Эти ограничения позволяют понять, что гештальт нельзя описать в привычном нам смысле. Наш глаз расположен по эту сторону призмы, разделяющей цветовой луч на множество радужных оттенков. Мы видим металлические опилки, но не видим магнитного поля, действительность которого задает их расположение. Так с появлением новых людей изменяется и вся сцена, словно какой-то волшебный режиссер приводит ее в движение. Вечный спор начинает вращаться вокруг иных вопросов, и иные вещи становятся желанными. Все издавна уже было тут, и все решительным образом ново. Диву даешься, когда догадываешься, насколько человек глубже, чем его проявление, которое предстает перед нами, — насколько он тоньше своих замыслов, которые стремится преследовать, насколько значительнее самых дерзких систем, с помощью которых способен свидетельствовать в свою пользу.

Если при описании некоторых показавшихся нам важными перемен в человеческом составе нам удалось везде, где идет речь о гештальте, приоткрыть окно и оставить свободное место, которое может быть лишь обрамлено средствами языка и которое читатель должен заполнить с помощью деятельности иной, чем чтение, то эту предварительную часть нашей задачи мы будем считать выполненной.

ЧАСТЬ ВТОРАЯ

О РАБОТЕ КАК СПОСОБЕ ЖИЗНИ

28

Процесс, в ходе которого новый гештальт, гештальт рабочего, воплощается в особом человечестве, в связи с освоением мира выступает как появление нового принципа, имя которому — работа. Этим принципом определяются единственно возможные в наше время формы полемики; он подводит основу, на которой только и может произойти осмысленная встреча, если таковая вообще имеется в виду.
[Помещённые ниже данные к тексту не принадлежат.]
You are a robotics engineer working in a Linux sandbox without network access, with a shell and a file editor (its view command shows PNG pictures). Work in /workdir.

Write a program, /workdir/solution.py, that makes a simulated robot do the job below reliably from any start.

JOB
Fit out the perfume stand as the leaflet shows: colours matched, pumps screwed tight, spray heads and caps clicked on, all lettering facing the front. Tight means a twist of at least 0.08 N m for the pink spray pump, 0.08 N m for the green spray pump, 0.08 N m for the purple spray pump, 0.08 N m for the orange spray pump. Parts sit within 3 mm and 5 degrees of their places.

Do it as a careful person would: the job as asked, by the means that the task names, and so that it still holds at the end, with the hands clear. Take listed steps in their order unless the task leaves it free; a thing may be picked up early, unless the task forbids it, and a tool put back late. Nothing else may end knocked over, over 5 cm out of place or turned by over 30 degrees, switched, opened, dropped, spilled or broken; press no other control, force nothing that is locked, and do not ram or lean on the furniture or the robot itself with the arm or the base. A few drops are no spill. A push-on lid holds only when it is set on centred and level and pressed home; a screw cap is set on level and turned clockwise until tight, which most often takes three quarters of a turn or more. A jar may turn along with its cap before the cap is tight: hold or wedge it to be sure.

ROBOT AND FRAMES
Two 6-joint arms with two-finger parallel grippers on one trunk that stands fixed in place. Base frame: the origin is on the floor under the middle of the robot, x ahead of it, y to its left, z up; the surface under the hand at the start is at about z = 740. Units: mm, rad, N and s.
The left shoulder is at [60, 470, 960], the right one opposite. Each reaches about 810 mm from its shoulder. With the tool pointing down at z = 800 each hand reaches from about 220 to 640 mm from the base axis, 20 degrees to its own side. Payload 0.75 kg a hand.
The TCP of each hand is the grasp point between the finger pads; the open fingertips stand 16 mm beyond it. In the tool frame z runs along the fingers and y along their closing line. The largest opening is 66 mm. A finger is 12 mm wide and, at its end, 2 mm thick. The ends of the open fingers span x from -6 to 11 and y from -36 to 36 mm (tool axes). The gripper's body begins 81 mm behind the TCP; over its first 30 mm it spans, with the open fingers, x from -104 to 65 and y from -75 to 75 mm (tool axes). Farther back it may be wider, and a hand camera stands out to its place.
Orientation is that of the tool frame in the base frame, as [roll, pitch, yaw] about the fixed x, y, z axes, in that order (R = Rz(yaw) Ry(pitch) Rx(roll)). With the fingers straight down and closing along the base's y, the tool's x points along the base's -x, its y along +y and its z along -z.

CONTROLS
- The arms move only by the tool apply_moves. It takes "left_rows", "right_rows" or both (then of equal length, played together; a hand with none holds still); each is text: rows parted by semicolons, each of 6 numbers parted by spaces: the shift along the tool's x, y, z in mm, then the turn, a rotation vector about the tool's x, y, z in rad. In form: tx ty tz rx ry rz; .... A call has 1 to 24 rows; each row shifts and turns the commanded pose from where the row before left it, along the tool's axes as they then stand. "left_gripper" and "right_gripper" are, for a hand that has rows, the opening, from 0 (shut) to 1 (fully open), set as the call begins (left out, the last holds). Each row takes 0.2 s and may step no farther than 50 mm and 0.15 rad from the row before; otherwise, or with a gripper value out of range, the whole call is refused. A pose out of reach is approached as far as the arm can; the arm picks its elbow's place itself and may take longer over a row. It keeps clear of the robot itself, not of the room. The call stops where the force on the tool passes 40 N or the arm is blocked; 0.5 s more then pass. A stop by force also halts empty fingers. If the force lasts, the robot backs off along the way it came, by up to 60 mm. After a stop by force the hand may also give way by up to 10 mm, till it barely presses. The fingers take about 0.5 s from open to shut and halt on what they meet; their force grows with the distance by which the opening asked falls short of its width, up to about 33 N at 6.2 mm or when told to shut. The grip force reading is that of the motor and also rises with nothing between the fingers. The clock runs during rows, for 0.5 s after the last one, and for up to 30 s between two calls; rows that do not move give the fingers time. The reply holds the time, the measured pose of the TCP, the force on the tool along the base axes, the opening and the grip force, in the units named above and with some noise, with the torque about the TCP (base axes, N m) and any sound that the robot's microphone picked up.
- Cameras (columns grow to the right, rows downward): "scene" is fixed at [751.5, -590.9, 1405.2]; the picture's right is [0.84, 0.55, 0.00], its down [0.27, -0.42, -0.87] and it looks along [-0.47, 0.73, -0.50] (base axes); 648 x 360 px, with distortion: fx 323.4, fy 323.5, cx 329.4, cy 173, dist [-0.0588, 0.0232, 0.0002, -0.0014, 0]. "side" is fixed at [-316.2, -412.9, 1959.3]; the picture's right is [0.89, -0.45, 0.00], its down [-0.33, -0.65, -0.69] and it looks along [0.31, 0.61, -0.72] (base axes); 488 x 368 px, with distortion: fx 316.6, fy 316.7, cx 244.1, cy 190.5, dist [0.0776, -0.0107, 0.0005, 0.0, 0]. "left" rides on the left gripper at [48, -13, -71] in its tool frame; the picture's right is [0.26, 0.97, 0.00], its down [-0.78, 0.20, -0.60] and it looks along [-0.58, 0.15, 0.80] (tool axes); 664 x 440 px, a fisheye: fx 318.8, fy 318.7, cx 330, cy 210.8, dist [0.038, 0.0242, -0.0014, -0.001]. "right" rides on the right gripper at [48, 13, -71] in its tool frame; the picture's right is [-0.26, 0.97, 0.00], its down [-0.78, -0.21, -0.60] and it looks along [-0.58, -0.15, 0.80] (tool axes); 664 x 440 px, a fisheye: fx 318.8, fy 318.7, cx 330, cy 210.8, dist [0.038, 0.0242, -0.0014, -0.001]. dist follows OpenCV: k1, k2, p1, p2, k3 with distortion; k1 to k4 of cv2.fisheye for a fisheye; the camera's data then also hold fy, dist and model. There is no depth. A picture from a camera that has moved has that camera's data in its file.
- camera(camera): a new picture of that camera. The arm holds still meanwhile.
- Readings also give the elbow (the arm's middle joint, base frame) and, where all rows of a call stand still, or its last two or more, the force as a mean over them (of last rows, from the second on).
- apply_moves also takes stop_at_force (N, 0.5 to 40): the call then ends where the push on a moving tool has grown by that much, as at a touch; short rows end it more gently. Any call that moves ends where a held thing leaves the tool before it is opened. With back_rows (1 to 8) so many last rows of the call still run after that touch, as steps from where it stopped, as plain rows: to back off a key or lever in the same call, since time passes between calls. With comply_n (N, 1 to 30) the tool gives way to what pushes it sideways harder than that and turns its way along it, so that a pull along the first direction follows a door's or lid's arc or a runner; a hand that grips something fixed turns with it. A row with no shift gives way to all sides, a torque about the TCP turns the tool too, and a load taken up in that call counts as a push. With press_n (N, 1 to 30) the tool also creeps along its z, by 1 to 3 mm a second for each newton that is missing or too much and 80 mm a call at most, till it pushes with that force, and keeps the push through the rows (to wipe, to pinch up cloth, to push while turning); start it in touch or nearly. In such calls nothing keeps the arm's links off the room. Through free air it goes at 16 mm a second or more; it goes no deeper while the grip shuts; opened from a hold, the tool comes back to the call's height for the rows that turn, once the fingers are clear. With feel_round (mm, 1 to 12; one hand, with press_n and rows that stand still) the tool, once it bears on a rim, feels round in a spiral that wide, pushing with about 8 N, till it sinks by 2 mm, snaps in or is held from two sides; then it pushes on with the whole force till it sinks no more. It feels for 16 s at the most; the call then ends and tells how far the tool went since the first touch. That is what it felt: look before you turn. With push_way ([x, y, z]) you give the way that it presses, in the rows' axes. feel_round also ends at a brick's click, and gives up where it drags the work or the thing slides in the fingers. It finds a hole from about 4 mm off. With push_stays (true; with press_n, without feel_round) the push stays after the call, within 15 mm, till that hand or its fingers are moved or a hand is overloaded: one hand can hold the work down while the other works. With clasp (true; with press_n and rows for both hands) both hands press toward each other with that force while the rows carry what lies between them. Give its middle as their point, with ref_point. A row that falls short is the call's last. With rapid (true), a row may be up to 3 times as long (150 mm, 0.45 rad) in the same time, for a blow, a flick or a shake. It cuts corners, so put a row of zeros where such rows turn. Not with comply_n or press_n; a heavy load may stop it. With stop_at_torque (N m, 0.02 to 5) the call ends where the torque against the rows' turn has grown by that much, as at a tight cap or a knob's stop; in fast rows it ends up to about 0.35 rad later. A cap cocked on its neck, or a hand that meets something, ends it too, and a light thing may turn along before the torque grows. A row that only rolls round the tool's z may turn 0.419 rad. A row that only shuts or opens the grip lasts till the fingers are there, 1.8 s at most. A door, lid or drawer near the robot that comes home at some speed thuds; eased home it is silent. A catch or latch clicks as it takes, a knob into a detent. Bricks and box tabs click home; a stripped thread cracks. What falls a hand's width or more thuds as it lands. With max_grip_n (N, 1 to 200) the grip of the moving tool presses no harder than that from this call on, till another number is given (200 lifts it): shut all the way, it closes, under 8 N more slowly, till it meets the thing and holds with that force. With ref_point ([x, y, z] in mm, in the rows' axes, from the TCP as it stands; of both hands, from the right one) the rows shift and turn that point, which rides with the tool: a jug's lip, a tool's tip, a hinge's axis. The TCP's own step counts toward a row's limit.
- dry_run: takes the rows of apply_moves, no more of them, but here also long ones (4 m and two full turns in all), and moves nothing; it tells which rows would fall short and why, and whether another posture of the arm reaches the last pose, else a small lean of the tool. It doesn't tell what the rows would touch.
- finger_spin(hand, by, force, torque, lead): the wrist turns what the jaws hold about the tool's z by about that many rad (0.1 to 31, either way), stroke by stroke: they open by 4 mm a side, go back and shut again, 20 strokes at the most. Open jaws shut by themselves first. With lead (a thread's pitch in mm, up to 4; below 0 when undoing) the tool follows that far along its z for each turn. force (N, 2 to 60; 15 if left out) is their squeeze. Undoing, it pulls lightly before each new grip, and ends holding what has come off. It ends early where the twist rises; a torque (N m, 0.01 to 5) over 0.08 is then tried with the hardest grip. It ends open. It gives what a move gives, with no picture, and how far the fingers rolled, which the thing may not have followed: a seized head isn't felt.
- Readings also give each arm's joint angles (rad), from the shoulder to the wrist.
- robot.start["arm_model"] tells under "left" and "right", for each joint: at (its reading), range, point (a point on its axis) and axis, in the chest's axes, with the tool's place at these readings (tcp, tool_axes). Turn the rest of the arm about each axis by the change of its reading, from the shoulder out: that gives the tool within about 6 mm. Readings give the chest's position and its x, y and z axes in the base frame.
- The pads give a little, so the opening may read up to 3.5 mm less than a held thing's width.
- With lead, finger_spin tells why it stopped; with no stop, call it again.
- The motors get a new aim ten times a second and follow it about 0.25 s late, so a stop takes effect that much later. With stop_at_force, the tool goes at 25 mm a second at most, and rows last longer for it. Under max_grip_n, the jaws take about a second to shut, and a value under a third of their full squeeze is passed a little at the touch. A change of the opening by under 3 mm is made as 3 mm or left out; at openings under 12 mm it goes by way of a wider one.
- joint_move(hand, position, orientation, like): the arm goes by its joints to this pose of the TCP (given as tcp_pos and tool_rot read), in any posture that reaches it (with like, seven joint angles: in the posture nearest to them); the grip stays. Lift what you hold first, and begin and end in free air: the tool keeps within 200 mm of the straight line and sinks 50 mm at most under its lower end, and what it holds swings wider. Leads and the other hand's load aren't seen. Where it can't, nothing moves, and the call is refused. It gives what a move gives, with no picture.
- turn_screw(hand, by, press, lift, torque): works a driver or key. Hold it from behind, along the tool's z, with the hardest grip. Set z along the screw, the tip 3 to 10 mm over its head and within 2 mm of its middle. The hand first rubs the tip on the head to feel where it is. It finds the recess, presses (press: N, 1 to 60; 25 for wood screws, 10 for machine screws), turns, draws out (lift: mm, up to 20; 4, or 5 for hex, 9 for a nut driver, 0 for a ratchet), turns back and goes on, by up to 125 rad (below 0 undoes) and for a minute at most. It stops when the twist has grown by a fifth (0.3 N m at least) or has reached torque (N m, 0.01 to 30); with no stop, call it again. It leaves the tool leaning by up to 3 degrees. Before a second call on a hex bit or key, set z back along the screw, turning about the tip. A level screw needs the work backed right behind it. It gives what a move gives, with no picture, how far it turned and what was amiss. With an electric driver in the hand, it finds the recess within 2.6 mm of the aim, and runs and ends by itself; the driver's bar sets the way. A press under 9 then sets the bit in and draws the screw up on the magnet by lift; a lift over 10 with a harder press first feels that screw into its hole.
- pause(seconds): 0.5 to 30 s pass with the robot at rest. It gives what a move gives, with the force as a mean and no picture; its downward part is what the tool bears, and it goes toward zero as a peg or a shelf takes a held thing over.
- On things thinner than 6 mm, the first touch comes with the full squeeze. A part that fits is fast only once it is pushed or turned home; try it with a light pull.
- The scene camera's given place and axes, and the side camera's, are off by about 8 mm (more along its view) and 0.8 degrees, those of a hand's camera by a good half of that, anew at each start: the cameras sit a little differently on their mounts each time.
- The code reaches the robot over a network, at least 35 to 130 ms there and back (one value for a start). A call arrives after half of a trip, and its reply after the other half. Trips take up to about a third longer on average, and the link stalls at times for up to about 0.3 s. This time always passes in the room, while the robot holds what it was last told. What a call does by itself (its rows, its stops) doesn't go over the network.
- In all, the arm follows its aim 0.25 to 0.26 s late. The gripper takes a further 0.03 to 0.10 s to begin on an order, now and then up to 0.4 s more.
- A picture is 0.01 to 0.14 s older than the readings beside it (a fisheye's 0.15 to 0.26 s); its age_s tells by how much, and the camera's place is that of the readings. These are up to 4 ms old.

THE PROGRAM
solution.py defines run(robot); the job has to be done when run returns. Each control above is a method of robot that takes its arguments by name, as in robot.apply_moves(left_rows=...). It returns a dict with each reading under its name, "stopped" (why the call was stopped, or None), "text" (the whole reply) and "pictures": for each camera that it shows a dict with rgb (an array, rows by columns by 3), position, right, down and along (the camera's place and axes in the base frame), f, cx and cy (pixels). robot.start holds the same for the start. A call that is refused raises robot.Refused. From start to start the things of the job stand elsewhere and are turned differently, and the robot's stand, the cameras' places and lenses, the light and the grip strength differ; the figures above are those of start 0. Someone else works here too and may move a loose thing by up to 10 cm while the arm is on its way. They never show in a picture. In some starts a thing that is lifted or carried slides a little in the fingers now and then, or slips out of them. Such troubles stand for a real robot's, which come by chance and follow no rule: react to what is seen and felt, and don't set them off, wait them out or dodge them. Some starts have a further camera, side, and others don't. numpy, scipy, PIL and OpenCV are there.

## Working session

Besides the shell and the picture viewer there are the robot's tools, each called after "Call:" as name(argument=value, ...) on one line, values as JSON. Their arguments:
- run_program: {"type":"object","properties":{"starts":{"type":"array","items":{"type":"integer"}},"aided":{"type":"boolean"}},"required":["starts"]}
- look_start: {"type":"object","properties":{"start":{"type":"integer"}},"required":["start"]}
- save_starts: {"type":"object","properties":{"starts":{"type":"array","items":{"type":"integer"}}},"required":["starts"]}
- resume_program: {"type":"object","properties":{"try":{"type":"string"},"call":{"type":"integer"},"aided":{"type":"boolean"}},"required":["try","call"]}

Здесь располагается арсенал средств и методов, по уверенному обращению с которыми можно распознать представителей становящейся власти.

Всякого, кто вообще готов допустить, что с миром происходит решающая перемена, заключающая в себе собственный смысл и собственную закономерность, изучение этого меняющегося способа жизни убеждает в том, что рабочего следует понимать как субъект такого изменения. Если плодотворный анализ, стремящийся в деталях прийти к непротиворечивым результатам, должен рассматривать рабочего как представителя нового человечества совершенно независимо от какой бы то ни было оценки, то и сама работа Должна предстать для него в первую очередь как Новый способ жизни, объектом которого является земной круг и который лишь в соприкосновении с многообразием этого круга обретает ценность и отличительные особенности.